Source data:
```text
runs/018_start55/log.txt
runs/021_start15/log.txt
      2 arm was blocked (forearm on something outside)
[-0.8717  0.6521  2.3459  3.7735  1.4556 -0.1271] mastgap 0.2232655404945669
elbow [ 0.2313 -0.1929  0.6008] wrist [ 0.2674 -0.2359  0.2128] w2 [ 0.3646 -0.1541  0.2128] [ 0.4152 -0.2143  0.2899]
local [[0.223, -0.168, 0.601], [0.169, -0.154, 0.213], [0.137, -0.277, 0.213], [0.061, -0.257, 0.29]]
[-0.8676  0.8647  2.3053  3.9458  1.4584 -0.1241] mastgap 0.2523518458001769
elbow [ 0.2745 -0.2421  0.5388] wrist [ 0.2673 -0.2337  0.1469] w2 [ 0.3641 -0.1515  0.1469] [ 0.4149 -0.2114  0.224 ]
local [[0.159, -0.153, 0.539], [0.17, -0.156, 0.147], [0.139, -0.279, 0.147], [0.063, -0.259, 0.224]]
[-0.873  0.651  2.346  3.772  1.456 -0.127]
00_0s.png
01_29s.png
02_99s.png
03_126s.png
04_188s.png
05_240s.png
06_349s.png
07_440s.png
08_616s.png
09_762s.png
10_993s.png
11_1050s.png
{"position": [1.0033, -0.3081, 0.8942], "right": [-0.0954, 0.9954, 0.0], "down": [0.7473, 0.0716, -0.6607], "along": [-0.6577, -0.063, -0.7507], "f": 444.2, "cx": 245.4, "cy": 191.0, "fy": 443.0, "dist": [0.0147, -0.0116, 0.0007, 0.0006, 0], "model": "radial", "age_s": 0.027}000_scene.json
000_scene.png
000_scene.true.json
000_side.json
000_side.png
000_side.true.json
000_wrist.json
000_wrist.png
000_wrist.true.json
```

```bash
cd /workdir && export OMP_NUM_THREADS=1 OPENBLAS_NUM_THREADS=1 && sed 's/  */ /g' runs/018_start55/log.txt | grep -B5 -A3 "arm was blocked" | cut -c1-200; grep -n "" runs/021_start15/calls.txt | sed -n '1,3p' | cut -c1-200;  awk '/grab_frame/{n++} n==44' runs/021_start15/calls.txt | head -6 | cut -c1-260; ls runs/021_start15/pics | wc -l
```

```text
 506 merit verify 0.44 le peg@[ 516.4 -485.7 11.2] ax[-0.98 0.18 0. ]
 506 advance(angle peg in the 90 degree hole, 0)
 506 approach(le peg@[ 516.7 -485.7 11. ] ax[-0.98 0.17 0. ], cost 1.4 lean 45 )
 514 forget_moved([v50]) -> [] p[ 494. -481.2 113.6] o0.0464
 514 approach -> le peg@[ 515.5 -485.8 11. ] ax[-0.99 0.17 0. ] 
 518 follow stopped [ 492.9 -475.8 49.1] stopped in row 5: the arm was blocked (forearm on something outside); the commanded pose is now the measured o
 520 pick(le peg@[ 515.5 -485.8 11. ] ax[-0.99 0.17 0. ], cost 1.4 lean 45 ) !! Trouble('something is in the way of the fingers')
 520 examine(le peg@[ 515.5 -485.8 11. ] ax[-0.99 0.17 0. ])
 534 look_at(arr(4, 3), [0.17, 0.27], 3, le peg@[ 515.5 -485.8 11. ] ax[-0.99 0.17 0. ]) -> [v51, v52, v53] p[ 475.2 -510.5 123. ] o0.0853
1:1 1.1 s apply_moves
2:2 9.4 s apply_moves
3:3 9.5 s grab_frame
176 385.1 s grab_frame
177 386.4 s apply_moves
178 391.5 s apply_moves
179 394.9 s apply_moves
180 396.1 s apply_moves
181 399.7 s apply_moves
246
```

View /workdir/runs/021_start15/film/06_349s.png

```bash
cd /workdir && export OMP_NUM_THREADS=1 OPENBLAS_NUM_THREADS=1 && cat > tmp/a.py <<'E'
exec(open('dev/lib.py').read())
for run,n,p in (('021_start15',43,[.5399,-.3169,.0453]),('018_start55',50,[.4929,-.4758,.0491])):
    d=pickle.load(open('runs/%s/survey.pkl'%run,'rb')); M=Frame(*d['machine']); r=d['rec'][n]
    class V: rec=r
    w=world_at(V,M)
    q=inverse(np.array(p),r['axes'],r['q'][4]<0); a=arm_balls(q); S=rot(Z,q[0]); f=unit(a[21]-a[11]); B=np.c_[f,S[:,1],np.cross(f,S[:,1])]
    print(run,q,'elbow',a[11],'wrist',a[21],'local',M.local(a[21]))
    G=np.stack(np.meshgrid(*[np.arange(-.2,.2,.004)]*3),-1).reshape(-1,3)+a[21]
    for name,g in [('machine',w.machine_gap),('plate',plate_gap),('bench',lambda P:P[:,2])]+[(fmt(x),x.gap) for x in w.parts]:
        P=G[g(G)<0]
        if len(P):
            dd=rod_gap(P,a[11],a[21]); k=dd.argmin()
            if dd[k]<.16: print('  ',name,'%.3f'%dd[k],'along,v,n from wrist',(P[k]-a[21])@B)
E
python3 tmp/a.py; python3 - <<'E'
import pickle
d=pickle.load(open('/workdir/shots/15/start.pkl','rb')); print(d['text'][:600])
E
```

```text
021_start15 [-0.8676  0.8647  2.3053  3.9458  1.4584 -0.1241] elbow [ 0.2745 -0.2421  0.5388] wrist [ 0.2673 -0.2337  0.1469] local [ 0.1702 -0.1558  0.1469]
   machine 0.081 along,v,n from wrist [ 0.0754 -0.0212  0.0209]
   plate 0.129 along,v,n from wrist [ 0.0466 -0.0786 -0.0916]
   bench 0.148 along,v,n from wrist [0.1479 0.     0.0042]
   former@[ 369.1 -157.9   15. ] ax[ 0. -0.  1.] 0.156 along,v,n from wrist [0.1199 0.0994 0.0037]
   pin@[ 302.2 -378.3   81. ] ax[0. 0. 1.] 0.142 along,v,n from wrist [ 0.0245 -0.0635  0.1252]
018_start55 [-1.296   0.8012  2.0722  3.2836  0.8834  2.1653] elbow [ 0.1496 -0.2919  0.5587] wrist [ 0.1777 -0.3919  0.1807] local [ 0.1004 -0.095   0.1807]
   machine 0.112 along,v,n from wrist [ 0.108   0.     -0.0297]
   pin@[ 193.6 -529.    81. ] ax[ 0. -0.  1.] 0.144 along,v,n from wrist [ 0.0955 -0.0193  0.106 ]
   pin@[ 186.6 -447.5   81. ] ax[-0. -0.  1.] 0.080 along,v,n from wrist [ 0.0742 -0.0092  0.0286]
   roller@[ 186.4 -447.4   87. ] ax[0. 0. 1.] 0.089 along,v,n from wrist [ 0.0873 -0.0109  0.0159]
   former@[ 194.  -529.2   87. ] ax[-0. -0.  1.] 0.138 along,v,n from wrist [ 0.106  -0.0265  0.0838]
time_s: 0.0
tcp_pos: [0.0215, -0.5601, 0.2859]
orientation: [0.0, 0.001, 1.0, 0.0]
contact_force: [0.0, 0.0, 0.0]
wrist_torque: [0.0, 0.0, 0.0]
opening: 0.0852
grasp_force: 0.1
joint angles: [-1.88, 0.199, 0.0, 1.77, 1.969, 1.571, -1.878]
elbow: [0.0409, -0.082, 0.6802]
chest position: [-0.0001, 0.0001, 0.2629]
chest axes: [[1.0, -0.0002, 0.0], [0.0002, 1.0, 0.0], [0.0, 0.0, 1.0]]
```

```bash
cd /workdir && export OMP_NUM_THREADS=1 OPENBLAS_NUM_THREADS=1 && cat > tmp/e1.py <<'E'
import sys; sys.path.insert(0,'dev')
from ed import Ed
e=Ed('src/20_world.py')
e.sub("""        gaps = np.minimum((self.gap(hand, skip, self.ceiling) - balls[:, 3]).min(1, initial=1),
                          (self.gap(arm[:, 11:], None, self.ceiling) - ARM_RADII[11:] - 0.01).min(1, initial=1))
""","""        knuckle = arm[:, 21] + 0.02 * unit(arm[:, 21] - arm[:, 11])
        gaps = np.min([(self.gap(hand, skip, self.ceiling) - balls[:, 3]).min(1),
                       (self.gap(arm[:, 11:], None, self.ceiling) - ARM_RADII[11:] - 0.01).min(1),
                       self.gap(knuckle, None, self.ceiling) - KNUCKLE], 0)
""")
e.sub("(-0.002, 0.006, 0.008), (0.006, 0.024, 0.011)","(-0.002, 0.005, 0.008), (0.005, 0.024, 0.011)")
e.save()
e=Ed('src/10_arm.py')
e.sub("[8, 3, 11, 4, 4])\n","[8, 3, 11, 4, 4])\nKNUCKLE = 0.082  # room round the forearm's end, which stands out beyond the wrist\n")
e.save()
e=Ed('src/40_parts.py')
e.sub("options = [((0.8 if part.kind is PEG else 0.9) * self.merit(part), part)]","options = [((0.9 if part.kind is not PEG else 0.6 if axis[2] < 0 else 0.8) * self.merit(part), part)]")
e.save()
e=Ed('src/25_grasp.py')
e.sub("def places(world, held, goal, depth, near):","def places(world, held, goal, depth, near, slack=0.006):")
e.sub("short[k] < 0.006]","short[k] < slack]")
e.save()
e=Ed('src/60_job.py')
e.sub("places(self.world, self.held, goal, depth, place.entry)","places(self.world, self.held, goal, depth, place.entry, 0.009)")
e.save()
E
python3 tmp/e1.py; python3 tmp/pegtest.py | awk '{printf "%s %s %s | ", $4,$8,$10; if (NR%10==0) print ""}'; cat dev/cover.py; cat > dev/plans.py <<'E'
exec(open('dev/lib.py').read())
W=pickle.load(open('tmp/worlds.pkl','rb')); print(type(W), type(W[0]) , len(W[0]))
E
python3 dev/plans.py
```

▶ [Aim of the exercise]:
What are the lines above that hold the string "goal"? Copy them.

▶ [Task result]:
e.sub("def places(world, held, goal, depth, near):","def places(world, held, goal, depth, near, slack=0.006):")
e.sub("places(self.world, self.held, goal, depth, place.entry)","places(self.world, self.held, goal, depth, place.entry, 0.009)")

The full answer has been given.